Por: Redacción Reporte Cuba Ya | La Habana
La guerra entre la Fábrica de Arte Cubano (FAC) y el Ministerio de Cultura ha entrado en una fase de confrontación directa. Tras días de linchamiento mediático por parte de la prensa estatal, que acusaba a la institución de racismo, su director X Alfonso ha emitido una contundente respuesta que desenmascara las verdaderas intenciones del oficialismo. Según el comunicado oficial de la FAC, la campaña de descrédito no es por la protección de los derechos civiles, sino una represalia política: el régimen intentó censurar, a última hora, un homenaje que la FAC preparaba para Celia Cruz en el centenario de su nacimiento.

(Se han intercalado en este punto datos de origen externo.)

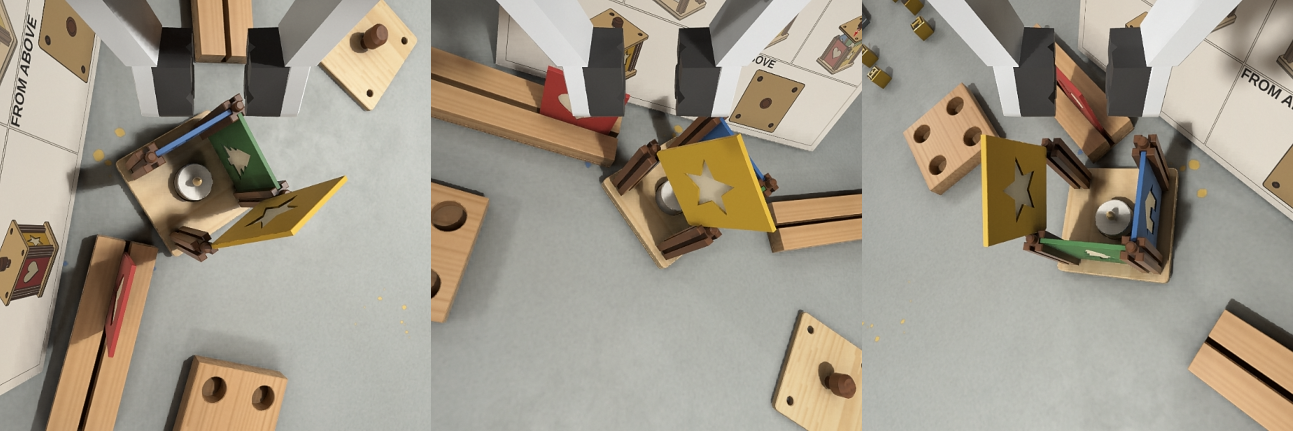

En un texto cargado de indignación, X Alfonso aclaró el incidente que sirvió de excusa al gobierno. Explicó que la negativa de entrada al joven Kevin el pasado 26 de diciembre se debió a una lamentable confusión del equipo de seguridad, quienes lo confundieron con un carterista reincidente. Alfonso confirmó que contactó personalmente al afectado para disculparse, una explicación que el joven aceptó.
Sin embargo, el músico fue más allá y devolvió el golpe al Estado cubano con una dureza pocas veces vista en figuras públicas que residen en la isla. Calificó de hipócrita el discurso de «igualdad» del gobierno, recordándoles que la verdadera discriminación sistémica la ejercen ellos: «Nos negaban la entrada a hoteles por ser cubanos… y hoy, 1 de enero de 2026, la realidad nos niega el acceso a lo necesario para sobrevivir porque se vende en una moneda que no ganamos».
La memoria selectiva y el caso Luis Manuel Otero Alcántara
A pesar de la valentía de X Alfonso al mencionar a la «Guarachera de Cuba» —históricamente borrada por el castrismo— y al denunciar el apartheid económico, desde Reporte Cuba Ya es nuestro deber periodístico señalar las grietas éticas de esta defensa. X Alfonso afirma que son «una espina en el zapato del Ministerio de Cultura desde julio de 2018». Esta afirmación ignora convenientemente los años previos de convivencia pacífica con la censura, específicamente lo ocurrido en 2015.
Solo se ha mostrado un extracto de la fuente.